Tüm dosya kapsamı yapılan açıklamalar ile beraber değerlendirildiğinde somut olayda, davacının yukarıdaki tanıma uygun tüketici konumunda olduğu, davaya konu aracın ise incelenen tescil belgesinde kullanım amacının “—–” olarak belirtildiği, kullanım şeklinin ticari olmadığı, davacı ile davalı şirket arasında kasko poliçesinin düzenlendiği, davacının dosyaya sunulan belgelere göre tacir olmadığı, sözleşmeye konu aracın ticari araç niteliğinde bulunmadığı, davacının kasko poliçesini tüketici olarak imzaladığı, taraflar arasında akdi bir ilişki olup, davalının sorumluluğunun kaynağının da bu sözleşme olduğu ve yargılamada bu sözleşme esas alınarak davalının sorumluluğunun belirleneceği, görev itirazının yargılamanın her aşamasında ileri sürülebileceği gibi mahkemece de re’sen nazara alınarak yargılamanın her aşamasında görevsizlik kararı verilebileceği, HMK 2. madde, TTK 4. ve 5. Maddesi ve 6502 sayılı yasanın ilgili maddeleri gereğince davaya bakma görevinin mahkememize ait olmadığı, davacı tarafça açılan davanın —— Tüketici Mahkemesi’nde görülmesi gerektiği mahkememizce anlaşılmış ve mahkememizin görevsizliğine ilişkin aşağıdaki şekilde karar vermek gerekmiştir.

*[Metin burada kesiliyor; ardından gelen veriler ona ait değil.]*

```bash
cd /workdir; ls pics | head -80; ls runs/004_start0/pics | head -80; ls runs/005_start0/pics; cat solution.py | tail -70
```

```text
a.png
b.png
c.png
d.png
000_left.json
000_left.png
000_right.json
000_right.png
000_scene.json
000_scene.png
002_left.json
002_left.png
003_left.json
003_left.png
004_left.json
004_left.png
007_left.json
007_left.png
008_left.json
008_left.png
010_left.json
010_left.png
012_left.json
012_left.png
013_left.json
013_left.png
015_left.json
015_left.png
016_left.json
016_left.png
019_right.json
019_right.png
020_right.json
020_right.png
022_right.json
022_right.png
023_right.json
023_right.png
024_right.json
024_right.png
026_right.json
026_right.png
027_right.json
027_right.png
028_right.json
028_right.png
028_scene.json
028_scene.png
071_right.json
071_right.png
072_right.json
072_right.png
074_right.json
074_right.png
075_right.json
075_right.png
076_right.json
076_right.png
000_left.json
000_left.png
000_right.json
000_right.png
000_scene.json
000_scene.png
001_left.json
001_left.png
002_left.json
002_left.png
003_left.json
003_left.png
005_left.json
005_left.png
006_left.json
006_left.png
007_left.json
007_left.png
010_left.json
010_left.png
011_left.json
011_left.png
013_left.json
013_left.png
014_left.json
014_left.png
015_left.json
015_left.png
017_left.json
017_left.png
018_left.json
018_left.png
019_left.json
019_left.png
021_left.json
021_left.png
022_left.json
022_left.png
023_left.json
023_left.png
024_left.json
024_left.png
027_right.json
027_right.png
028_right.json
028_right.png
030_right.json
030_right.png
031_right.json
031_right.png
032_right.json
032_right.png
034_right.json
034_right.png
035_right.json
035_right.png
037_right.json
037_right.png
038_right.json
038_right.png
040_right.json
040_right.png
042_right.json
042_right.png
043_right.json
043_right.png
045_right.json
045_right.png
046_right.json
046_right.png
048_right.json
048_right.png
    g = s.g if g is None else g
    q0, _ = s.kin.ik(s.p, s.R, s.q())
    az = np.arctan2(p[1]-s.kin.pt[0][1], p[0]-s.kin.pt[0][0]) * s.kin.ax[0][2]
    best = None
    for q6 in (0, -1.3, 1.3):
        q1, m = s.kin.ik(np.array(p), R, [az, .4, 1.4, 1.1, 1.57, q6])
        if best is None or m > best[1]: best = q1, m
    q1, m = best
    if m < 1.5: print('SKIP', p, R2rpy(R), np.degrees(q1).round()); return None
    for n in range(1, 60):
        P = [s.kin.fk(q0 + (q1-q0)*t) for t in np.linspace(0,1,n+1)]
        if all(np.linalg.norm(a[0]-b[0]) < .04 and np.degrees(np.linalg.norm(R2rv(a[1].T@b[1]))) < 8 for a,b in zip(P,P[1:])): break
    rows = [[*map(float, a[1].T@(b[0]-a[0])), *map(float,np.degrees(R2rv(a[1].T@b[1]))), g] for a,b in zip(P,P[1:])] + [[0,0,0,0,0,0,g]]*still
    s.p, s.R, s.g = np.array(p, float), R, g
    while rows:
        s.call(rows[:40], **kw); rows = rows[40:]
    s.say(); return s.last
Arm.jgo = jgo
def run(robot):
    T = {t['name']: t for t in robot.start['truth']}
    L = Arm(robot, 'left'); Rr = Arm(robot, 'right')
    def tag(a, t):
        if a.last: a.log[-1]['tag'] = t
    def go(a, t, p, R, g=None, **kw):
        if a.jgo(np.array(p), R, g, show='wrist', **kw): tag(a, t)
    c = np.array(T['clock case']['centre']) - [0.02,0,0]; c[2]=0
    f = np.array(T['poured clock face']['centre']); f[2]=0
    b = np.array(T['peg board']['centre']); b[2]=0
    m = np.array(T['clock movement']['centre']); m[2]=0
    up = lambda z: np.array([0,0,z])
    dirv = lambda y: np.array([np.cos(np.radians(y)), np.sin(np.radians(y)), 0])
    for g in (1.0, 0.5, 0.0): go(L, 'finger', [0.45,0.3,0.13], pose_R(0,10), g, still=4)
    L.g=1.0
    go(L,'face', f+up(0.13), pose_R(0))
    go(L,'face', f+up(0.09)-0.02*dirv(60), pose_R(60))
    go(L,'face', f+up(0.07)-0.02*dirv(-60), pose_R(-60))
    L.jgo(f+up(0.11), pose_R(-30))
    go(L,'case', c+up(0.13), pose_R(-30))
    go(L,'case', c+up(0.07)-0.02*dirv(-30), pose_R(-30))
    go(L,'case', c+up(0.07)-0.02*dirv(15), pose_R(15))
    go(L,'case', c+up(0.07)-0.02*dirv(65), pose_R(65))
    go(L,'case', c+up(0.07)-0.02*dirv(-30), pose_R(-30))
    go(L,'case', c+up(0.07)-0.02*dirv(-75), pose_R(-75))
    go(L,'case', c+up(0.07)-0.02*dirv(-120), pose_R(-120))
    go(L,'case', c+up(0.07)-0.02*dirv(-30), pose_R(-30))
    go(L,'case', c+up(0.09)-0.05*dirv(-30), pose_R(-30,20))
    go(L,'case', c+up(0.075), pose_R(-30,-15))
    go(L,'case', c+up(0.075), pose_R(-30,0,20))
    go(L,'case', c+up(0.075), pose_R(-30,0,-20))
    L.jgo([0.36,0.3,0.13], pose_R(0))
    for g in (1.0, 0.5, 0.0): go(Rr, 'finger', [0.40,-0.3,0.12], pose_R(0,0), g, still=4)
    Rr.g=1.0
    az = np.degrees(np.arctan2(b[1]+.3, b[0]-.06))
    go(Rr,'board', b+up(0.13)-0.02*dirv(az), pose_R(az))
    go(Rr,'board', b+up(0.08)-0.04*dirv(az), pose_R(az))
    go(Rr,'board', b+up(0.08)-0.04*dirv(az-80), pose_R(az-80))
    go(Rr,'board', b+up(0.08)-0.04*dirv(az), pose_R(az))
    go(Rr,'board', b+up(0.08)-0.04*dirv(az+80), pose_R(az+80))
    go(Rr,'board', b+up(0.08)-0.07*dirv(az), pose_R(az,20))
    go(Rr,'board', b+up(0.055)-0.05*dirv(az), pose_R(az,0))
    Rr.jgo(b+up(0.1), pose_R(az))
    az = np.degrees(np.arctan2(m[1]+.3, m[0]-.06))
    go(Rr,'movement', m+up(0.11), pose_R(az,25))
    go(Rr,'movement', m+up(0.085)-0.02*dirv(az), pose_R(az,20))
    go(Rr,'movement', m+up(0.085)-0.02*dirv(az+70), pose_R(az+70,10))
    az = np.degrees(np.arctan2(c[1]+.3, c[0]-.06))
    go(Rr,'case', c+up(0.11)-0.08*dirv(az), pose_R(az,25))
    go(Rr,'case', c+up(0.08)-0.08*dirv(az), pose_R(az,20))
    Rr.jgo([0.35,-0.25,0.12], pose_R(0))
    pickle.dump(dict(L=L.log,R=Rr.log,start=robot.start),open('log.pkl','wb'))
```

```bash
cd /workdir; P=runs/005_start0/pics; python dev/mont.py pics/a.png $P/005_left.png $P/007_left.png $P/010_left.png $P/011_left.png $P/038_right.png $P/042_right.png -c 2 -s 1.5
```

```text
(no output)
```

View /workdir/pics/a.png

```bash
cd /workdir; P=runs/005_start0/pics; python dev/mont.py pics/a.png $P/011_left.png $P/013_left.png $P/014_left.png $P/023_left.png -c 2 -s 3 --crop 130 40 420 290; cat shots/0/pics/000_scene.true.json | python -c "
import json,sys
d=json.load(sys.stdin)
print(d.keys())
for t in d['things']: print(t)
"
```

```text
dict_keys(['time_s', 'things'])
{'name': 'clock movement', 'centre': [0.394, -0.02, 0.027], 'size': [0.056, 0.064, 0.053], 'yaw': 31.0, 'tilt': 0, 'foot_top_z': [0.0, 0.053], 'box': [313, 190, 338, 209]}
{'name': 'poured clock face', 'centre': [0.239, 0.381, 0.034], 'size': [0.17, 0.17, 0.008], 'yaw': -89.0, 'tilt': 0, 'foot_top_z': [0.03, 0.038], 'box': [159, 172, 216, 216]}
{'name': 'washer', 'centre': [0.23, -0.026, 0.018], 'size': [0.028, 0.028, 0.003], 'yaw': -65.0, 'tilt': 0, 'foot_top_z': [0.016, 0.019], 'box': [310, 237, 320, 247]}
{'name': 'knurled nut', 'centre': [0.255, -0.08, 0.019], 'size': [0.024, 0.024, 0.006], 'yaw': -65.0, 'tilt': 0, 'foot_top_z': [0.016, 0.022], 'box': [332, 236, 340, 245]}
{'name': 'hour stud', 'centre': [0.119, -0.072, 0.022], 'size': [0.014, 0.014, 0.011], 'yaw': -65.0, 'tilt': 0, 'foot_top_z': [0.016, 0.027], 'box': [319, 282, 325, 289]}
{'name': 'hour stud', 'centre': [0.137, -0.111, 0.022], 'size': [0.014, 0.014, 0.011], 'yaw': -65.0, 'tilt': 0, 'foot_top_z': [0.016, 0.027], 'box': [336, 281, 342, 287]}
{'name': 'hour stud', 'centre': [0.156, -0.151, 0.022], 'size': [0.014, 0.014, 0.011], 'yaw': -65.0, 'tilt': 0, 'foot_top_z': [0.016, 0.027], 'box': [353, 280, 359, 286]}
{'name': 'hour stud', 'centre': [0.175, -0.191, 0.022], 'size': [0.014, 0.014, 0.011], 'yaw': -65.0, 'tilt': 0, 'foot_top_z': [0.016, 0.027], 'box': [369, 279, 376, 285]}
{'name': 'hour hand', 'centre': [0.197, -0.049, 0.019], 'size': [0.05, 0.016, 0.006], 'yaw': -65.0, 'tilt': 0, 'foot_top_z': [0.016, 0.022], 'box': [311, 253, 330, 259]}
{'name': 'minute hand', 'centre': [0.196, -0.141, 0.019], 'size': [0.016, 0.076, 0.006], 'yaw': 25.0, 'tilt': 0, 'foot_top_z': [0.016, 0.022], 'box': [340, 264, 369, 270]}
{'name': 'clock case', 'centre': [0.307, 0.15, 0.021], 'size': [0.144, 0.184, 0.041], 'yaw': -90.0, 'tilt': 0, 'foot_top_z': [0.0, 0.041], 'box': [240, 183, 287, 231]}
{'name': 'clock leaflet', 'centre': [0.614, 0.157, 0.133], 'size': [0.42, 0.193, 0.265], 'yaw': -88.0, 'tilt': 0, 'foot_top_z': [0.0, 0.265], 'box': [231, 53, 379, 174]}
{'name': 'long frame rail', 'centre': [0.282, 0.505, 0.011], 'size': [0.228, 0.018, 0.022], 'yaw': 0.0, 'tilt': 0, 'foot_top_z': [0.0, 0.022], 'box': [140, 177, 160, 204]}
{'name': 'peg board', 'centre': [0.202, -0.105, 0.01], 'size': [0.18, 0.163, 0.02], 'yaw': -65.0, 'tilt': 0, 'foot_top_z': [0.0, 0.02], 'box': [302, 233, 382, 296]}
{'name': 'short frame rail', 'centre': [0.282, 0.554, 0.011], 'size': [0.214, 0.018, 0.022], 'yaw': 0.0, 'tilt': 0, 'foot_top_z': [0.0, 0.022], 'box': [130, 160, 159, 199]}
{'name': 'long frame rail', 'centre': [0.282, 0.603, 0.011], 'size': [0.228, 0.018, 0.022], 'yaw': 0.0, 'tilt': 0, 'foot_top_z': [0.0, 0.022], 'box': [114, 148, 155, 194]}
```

HÜKÜM: Gerekçesi yukarıda açıklandığı üzere:
1-Mahkememizin görevsizliği nedeniyle davanın usulden reddine,
2-Karar kesinleştiğinde ve talep halinde dosyanı görevli ve yetkili —–Tüketici Mahkemesine gönderilmesine,
3-Yargılama gideri ve vekalet ücretinin görevli mahkemece hüküm altına alınmasına,
4-Kararın istinaf edilmeksizin kesinleşmesi halinde yargı yerinin belirlenmesi için resen ——Bölge Adliye mahkemesinin ilgili dairesine dosyanın gönderilmesine,Dair, Davacı vekilinin yüzüne karşı davalının yokluğunda gerekçeli kararın tebliğden itibaren 2 hafta süre içerisinde——BAM nezdinde İstinaf yolu açık olmak üzere verilen karar açıkça okundu.